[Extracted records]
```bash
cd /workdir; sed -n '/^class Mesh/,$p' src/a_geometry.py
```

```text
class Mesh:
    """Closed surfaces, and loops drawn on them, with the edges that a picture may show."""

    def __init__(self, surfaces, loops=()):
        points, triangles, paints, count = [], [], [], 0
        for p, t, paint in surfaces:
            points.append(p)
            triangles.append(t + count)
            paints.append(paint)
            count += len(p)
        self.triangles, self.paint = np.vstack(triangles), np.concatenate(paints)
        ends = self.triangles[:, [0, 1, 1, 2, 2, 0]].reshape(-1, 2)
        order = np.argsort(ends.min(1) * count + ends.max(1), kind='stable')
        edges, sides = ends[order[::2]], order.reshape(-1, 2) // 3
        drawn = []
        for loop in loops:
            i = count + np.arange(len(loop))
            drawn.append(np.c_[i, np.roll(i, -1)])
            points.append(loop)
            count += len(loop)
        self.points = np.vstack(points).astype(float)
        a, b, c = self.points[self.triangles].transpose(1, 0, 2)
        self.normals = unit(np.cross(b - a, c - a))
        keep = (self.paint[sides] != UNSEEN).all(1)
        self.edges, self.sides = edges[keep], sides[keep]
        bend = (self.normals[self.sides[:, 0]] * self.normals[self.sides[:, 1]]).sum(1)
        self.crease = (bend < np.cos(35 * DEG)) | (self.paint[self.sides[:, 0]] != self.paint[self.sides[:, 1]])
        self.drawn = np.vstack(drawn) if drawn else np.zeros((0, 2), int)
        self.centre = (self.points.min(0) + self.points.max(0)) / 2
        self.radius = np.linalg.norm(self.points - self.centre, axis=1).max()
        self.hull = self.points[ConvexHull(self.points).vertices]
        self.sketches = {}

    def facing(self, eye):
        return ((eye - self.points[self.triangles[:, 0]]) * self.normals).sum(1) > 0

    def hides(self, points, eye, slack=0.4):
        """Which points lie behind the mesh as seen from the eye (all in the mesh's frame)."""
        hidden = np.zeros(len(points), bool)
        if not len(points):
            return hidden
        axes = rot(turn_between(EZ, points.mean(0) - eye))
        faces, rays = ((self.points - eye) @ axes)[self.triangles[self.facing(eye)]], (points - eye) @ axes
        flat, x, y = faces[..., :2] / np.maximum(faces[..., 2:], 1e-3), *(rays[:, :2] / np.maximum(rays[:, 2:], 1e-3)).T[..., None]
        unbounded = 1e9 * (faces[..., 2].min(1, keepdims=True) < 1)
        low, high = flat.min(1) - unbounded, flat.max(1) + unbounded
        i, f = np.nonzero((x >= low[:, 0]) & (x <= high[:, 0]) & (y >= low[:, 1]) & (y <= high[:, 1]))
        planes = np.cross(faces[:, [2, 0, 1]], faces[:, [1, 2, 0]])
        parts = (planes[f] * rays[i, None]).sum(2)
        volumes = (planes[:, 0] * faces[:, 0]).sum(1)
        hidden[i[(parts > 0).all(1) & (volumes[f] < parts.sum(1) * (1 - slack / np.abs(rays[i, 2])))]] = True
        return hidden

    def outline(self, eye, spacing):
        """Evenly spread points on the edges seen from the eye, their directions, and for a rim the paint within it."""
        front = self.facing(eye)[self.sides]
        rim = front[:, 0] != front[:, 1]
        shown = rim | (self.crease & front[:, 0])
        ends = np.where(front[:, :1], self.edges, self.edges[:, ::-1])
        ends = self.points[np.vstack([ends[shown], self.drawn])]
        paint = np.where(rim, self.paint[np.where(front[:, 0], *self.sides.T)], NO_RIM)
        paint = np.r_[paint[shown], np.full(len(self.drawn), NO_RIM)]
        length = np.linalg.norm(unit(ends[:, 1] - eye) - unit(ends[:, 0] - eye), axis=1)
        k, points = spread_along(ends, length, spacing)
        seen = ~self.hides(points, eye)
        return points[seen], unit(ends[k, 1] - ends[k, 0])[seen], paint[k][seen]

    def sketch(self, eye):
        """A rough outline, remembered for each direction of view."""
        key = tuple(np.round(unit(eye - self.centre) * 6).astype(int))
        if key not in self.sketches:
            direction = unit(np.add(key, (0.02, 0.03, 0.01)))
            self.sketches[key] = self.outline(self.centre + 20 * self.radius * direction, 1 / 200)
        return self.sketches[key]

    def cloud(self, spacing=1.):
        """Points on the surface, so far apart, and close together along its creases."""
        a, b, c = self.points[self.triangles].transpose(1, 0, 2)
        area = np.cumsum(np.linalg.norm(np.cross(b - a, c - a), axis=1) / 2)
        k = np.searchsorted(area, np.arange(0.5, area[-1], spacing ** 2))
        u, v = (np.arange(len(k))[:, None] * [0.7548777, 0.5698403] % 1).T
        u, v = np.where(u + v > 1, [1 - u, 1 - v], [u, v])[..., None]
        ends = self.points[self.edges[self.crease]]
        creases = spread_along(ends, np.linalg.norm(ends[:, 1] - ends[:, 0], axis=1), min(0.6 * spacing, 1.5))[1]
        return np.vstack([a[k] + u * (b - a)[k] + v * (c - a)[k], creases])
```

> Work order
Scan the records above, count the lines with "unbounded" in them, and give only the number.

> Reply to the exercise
2